Look how quickly the flames move.

Just sickening.

Thursday, June 23, 2011

June 23rd, the anniversary of Z-Poc

If you are a follower of Adrian's Undead Diary, then you already know that June 23rd was the day the Zombie Apocalypse began, so this is a pretty important anniversary.

If you are not a follower of Adrian's Undead Diary, then why not?

Wednesday, June 22, 2011

Monday, June 20, 2011

Baby robins update

I was working this evening and suddenly had an urge to check on the robin family. We had quite a storm last night. When I approached their tree, I found one of the little robins on the ground below the nest. They still have no feathers, just mostly invisible fluff, and their eyes are not yet open. I ran back to the house to grab a tissue (just in case, yes I know you are supposed to be able to touch them without wrecking anything but I wanted to be certain) and scooped him up. He was still quite lively, saw/heard me coming and opened his beak wide to be fed, and he was warm and quite vigorous. I climbed with him up to the nest, to find it sopping wet and tipped on its side. And empty.

I wedged the nest back into the tree as best I could and put Robin Baby back in it, then searched for the other chick. I could not find it.

I prayed for the little feller and then went inside to watch, and as soon as I was out of sight, Papa Robin appeared, and looked for his child on the ground where he had fallen, then cocked his head up to hear his child's voice back in the tree. I think they are now reunited. I just wish I had checked earlier, when there were still two little robins to rescue.

New compost bins made out of wood pallets

Saturday, June 18, 2011

Berry Picking

This morning my friend Karen and our daughters, the lovely Miss C and Lil Miss A, all went strawberry picking just outside La Crescent, Minnesota, at Kathan's farm. The season only opened yesterday so the pickin' was really good. The berries were plentiful and beautiful, though not as sweet as one might hope (though, strangely, by the time I got mine home, they seemed sweeter). After we picked, we went out to lunch at Fayze's Restaurant in La Crosse.

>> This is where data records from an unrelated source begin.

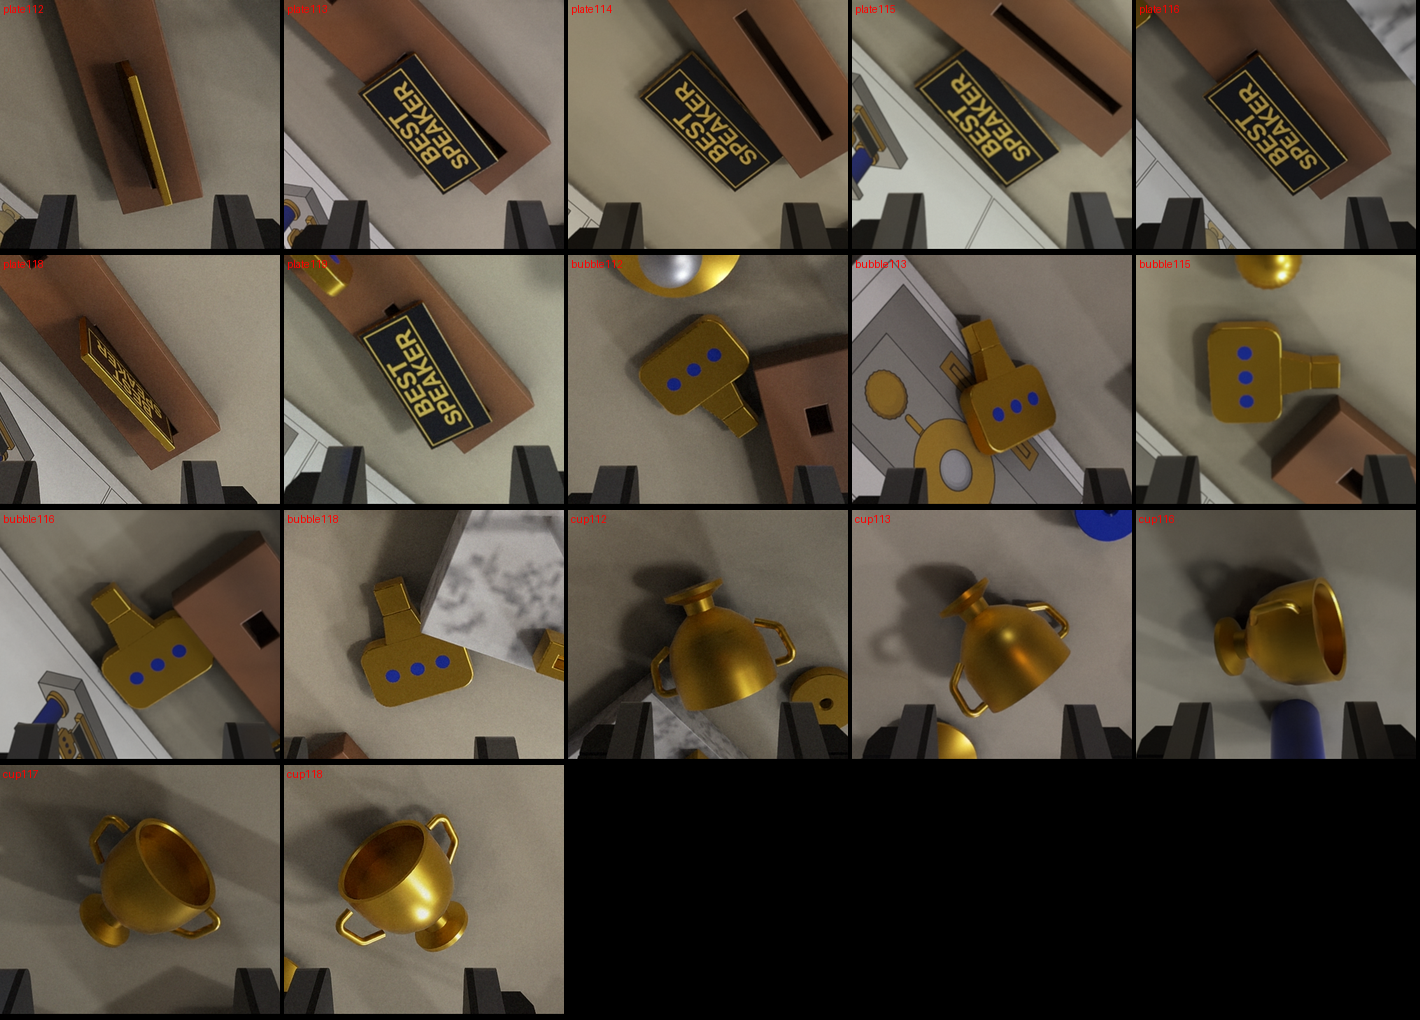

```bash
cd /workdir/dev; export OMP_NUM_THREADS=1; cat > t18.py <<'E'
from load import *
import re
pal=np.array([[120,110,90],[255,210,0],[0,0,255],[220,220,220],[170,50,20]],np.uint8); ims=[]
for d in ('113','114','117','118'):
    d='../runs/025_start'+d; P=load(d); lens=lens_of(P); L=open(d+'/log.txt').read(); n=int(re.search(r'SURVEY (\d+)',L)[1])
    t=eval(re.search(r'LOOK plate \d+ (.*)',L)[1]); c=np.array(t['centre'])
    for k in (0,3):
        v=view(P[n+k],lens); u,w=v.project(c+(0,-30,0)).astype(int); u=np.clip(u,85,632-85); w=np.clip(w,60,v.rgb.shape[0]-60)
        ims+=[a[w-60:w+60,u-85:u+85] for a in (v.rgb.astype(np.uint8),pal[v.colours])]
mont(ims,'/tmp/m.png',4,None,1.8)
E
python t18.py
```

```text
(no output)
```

Now I'm home. I pitted and sliced some berries for dehydrating and some for the freezer. I'm telling the family to eat all they can manage now while the berries are at their best. I'm also going to can some peaches that I bought at the market.

Here are my Strawberry Tips for 2011:

  1. Wear strawberry-juice-colored clothing.
  2. Use a paper clip to pit the strawberries. Unbend the center bend, so you have the two bent ends to work with.
  3. Slice ripe strawberries with an egg slicer.
Quote from Lil Miss A, helping to shuck the skins off the peaches: "Why does the skin always stick in the butt crack?"

Thursday, June 16, 2011

Baby robins

This is my favorite, with the evening light.

This was with a flash. They thought the camera was their mama, come to feed them.

Forget it. Not Mama.

Look! Teeny robin feetsies!

Saturday, June 11, 2011

Saw my first cedar waxwing.

What a striking bird! This one was hanging out on one of our corkscrew willows.

Friday, June 10, 2011

A natural mistake.

ISR: He has originally the natural tendency...
Dictated: He is originally from Nashville, Tennessee...

I used to have one of those tics...

ISR: "This is a 45-year-old woman with a history of baby monitor tic."

It was really something completely different. Cannot figure where ISR got this. But anyway.

Another resident.

Maybe she doesn't know what "incredibly" means.

"... as well as a history of polio when she was incredibly young."

This resident is DRIVING ME CRAZY.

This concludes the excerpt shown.